From: Brian Manning Delaney (bdelaney@infinitefaculty.org)
Date: Sat Sep 11 1999 - 14:38:17 MDT
"Robert J. Bradbury" wrote:
> On Sat, 11 Sep 1999, Brian Manning Delaney wrote:
> > "J. R. Molloy" wrote:
> > > I don't see that the rarity of intelligent
> > > life lowers the risk that we'll self-annihilate.
> >
> > Moi, I just meant that it increases the probability that the
> > apparent absence of aliens has causes that aren't the
> ----------------!
> > self-annihilation of technical cultures, ergo....

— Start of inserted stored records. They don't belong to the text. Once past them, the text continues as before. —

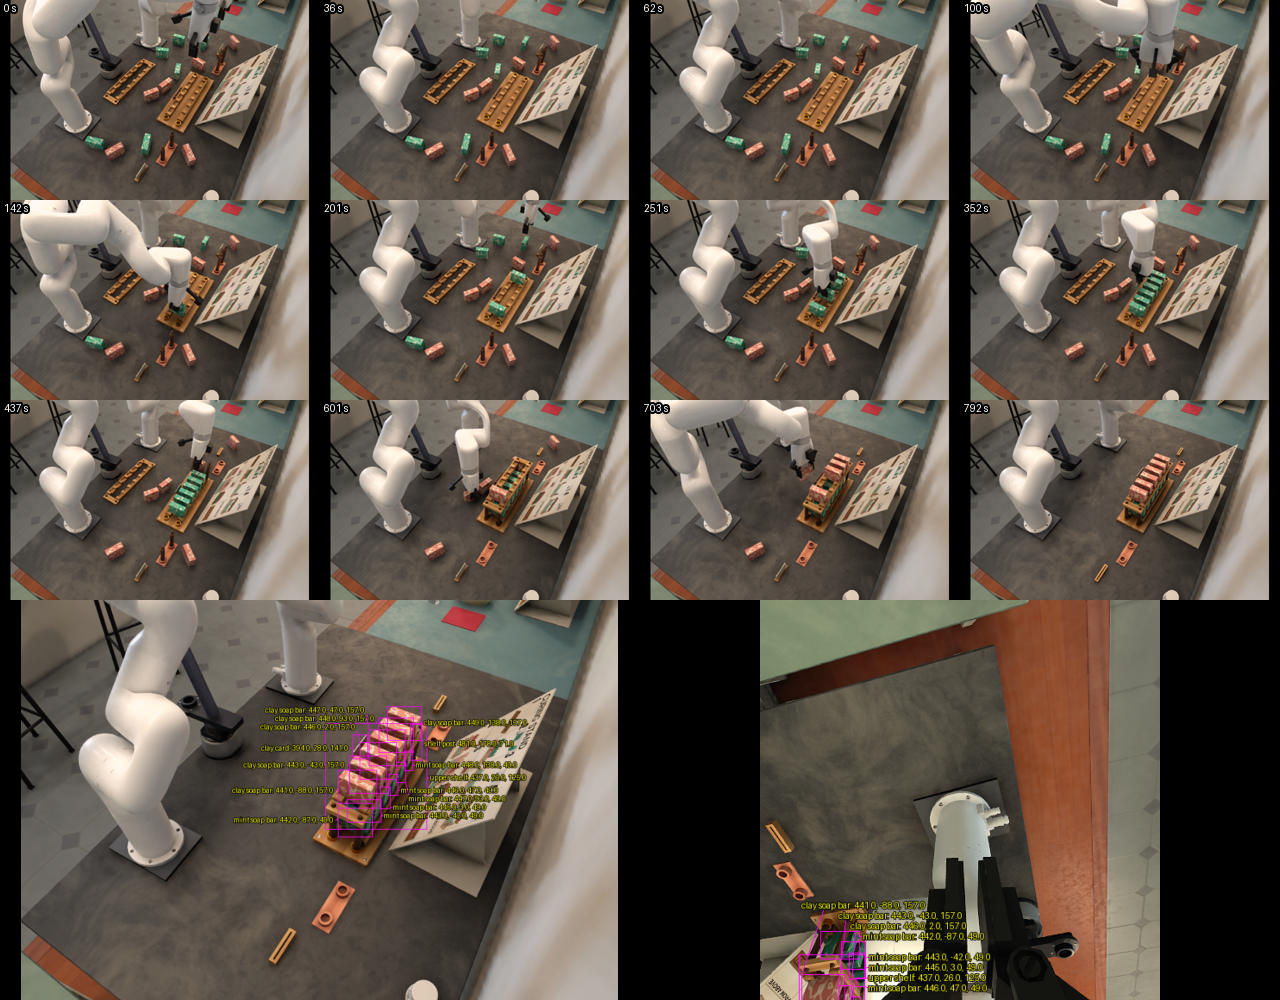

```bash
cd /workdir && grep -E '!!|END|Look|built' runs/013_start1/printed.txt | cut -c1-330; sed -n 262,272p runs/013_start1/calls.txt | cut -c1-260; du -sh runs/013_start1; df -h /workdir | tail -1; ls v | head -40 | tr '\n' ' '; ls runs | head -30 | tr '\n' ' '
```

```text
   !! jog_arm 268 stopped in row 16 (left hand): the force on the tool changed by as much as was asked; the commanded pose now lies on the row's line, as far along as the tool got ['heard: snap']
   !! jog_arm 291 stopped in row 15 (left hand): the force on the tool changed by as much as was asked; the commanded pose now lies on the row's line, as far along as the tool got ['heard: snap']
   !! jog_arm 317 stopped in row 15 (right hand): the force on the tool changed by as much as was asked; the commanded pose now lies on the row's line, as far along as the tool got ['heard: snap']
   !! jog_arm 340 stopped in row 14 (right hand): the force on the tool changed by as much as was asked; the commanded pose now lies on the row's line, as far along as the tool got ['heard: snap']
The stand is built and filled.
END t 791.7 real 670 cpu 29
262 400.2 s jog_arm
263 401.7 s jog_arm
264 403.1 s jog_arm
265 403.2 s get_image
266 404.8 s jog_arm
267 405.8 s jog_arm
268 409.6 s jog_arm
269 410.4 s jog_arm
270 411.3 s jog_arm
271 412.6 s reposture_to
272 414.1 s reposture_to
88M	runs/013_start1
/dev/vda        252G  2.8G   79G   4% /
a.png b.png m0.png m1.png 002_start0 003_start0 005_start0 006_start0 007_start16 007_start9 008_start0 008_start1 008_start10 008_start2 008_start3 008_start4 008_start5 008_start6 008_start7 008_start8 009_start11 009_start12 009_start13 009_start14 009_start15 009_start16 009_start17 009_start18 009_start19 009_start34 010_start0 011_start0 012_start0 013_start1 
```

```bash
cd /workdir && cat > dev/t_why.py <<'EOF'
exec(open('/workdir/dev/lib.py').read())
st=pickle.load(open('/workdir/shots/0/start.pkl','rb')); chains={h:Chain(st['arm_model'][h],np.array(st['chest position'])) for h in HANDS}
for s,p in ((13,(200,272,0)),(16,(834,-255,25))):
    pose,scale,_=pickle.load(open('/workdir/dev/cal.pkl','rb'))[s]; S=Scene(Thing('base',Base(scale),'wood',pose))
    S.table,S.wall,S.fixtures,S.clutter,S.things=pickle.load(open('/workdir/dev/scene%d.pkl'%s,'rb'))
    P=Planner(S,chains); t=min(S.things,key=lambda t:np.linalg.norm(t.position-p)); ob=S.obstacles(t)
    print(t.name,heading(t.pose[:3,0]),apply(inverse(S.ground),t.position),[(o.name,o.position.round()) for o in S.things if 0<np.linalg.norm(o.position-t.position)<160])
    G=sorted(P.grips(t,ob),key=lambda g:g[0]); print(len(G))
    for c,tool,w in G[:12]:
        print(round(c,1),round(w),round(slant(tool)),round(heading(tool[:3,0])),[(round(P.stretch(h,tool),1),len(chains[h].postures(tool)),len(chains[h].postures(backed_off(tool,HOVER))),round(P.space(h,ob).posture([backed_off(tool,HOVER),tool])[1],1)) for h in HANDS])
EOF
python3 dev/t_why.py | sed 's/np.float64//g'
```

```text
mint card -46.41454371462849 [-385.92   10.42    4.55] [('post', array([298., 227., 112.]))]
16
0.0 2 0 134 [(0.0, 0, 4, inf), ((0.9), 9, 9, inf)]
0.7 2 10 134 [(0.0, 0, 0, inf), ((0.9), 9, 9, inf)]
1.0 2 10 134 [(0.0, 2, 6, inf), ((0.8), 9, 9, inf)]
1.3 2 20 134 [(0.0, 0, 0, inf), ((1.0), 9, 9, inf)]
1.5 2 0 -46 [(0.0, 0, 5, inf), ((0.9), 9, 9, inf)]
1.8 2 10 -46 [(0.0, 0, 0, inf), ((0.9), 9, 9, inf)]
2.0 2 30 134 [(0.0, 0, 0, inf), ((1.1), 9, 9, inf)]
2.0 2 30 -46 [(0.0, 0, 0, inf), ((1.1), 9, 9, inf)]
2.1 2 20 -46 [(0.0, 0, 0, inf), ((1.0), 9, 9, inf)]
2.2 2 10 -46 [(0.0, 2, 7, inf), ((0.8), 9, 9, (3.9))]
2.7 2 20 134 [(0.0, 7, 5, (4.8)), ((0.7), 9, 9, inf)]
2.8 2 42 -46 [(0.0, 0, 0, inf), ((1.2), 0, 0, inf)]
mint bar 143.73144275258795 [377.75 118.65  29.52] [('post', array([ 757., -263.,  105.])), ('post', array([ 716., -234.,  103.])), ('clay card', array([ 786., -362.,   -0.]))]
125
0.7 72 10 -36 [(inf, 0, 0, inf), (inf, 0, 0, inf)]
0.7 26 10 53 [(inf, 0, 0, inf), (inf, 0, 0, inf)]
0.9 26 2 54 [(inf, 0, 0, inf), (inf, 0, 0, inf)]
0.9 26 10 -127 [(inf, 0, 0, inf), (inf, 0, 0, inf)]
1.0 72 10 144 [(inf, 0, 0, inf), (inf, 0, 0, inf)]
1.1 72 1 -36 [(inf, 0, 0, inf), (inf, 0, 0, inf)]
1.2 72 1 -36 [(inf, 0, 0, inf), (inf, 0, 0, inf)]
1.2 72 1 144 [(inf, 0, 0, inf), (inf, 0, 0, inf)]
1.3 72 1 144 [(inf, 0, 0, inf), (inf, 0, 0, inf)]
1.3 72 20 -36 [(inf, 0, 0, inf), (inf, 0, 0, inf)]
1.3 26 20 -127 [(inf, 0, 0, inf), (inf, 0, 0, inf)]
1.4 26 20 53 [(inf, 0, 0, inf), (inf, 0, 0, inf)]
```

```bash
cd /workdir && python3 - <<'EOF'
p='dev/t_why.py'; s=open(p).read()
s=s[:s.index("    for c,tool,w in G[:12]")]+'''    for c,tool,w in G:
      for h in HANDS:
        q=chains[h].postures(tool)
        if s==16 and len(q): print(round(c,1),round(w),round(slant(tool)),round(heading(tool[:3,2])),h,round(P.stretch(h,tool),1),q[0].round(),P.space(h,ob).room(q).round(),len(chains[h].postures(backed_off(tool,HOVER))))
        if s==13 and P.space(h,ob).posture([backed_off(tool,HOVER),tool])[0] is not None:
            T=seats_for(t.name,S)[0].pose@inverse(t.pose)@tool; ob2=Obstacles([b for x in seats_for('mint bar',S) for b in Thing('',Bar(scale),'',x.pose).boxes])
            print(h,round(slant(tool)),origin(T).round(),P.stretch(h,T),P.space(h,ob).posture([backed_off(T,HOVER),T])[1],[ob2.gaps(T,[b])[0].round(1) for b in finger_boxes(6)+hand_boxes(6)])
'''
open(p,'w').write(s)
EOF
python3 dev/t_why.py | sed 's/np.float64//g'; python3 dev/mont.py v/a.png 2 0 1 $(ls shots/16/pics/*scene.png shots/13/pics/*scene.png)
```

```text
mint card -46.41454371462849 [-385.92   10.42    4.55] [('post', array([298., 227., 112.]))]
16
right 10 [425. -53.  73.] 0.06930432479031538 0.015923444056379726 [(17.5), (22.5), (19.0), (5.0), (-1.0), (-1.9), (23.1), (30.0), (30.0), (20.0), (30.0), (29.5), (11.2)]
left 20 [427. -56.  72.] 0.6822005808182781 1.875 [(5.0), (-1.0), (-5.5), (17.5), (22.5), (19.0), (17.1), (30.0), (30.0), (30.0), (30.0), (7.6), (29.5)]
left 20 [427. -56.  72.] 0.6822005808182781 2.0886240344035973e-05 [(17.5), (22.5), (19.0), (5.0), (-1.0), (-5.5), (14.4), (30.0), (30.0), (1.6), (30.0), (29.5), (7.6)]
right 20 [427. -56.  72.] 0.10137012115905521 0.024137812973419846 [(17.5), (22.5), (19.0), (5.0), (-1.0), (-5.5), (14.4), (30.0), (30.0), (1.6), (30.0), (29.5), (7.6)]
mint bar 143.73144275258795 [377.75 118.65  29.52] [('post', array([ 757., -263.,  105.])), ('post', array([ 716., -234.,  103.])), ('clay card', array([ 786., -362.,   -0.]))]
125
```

> The argument that intelligent life is
> rare or "apparently" absent are totally
> and completely *specious*.
Hi Robert,
I agree. But you entirely missed my point. (Maybe you're just
speaking to a diff. one, though.)
>From New Scientist article:
> If the theory is right, it makes the
> Solar System more unique than
> many scientists would like.
"Unique" here is about the conditions for intelligent life
DEVELOPING, not the conditions for its being present. (And "more
unique," if dictionally odd, is of course more likely to be
correct than "absolutely unique.")
My point was simply this:
We KNOW we don't see aliens, where "see aliens" means seeing
something we recognize is an alien.
What's up with that?
Two explanations come to mind:
1) They don't exist.
2) They exist but we aren't aware of them (for obvious reasons).
That is, there is an "apparent absence" of aliens, but we don't
know if it's actual or not. Some people at this point
immediately focus on precisely this question: deciding between
#1 and #2. That is a fun question indeed, but I was getting at a
different one. IF #1 WERE true, what would be the explanation of
this?
Two explanations come to mind:
A) Advanced civilizations (generally) destroy themselves.
B) Advanced civilizations never (or once, or more rarely than
we'd thought) get going in the first place.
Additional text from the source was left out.